Some lesser known historical facts
The Greek women in ancient Greece realised to their utter dismay that their husbands were always fighting wars overseas. One brave Greek woman, Lysistrata, organised a women’s front with the sole purpose of denying their husbands the marital pleasures unless they remained at home to fulfill their marital duties
Socrates, known for his wisdom, was invited by the King of Sparta, which had waged war against Greece, to be an honorary citizen of Sparta. He gracefully turned down the offer as he valued the democratic way of life in Athens. As he was always arguing with fellow Athenians neglecting household work his wife used abusive language on him in the presence of his companions. Socrates continued with his arguments when his wife in utter exasperation treated him with a plate full of dish water. Socrates merely said to his companions that after thunder comes the rain.
In the Olympic games held during the peaceful times the athletes ran the races naked. Women were not permitted to attend them. The penalty was death if a woman was discovered breaking the law. On one occasion a middle-aged woman was caught breaking the law. As she happened to be the mother of a celebrated athlete she was forgiven.
Julius Caesar was caught dressed as a woman in a women only club in Rome. He was not punished since he had gone there only to meet his lover who saved him. On another occasion he had to offer a bribe to the ship’s captain, a pirate, who threatened to throw him overboard into the Mediterranean Sea.
Isaac Newton was accused by Robert Hooke for plagiarizing when the former introduced the gravitational constant in his book Principia Mathematica. Hooke was the Secretary of the Royal Society of which Newton was the President. Hooke was the person who encouraged Robert Knox to write the book “Historical Relations…” Newton was accused by the German philosopher Leibniz of plagiarism as the latter had published the calculations of infinitesimal calculus before Newton. There was a rule in the Universities that dons should take holy orders. The king exempted Newton from this obligation. Newton’s denial of the divinity of Jesus and the trinity did not earn any punishment from the ecclesiastical authorities. The complementary part of calculus, integral calculus, had been discovered by Archimedes in the second century BC. After the conquest of Greece by Rome the intellectual supremacy and the culture of Greece saw a gradual decline. It was known that the burial place of Archimedes was a much-venerated place visited by Greeks. The Romans did not show such veneration and the burial place got neglected. However, when Cicero, a Roman intellectual, lawyer and writer became the governor of Athens in the second half of the first century BC, he visited the burial site and had the monument restored to its former state. He noticed the epitaph wherein the symbol of a sphere within a cylinder had been inscribed.
A century later Rome conquered England, killing the English queen Boudica. There stands the figure of this queen on a horse (close to the underground tube station Westminster) with words emblazoned on the flanks in poetic language indicating that while England was colonised by Rome, England had conquered half of the world.
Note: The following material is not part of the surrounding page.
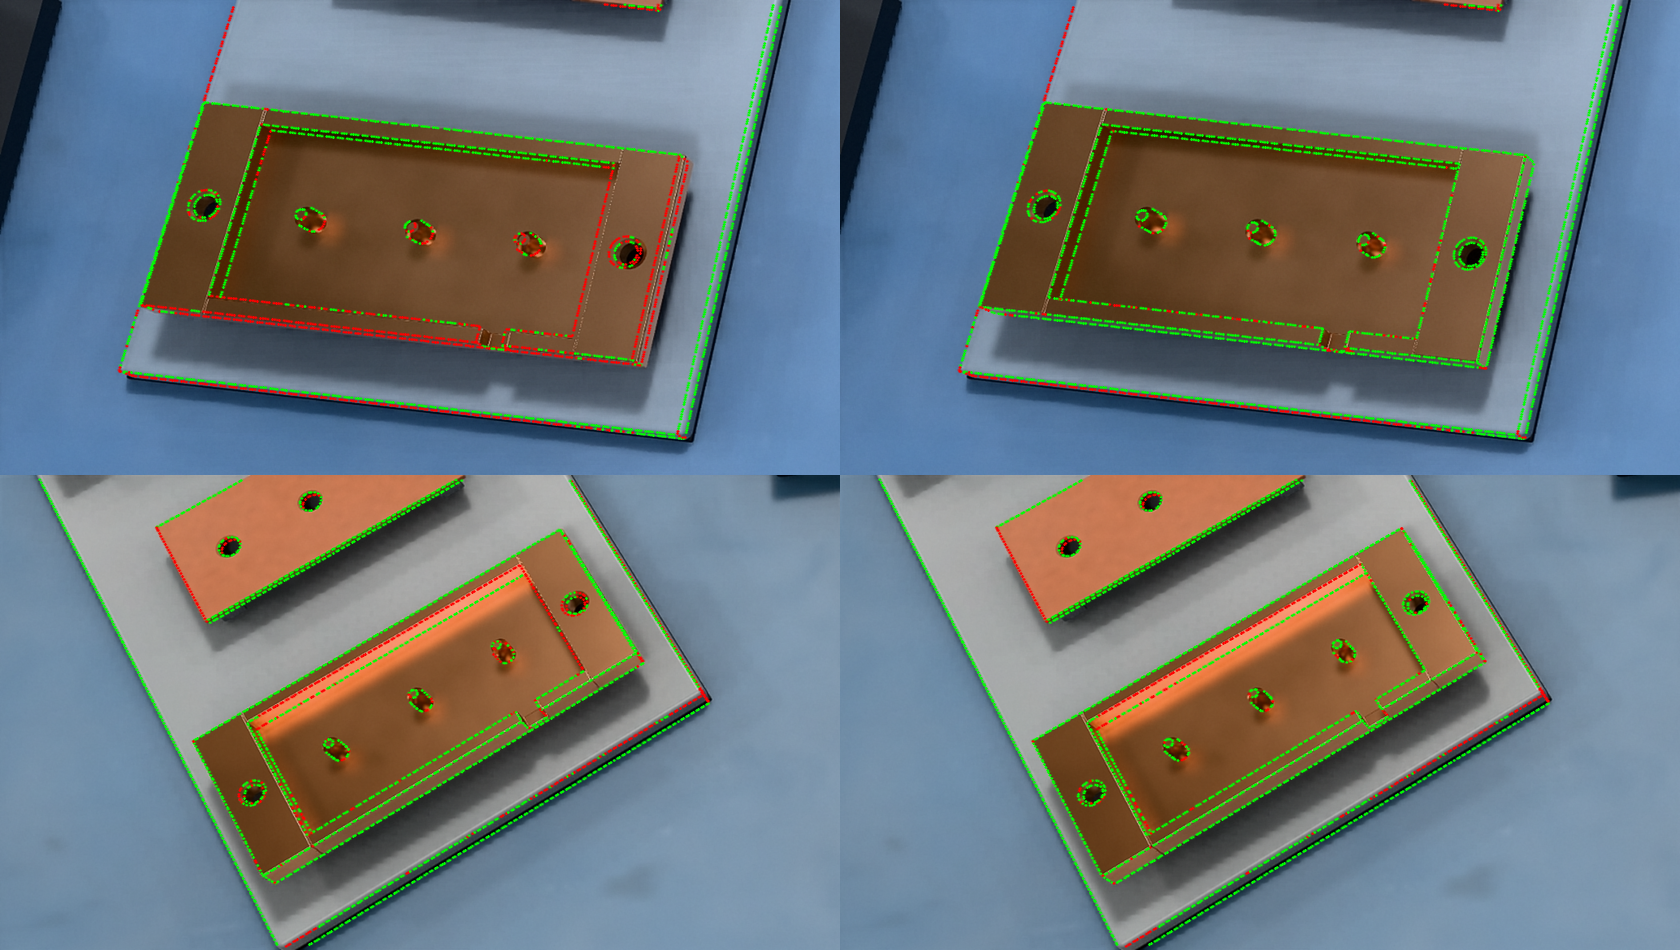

Guy Fawkes was the man who made an attempt to set fire to the Parliament building. This incident is known as the “Gunpowder plot”. He failed in his attempt and was executed. This incident may be compared to the attempt by a JVP member who threw a hand grenade when a Cabinet meeting was taking place in the Parliament building with the President JRJ presiding. The culprit got away.
When a German prince from Hanover became George the First of England, he found life in England very dull as he could not speak English. So, he invited his old German friend Handel, the musician, to be his companion. It was during this time that Handel composed his famous “Water music” and many operas.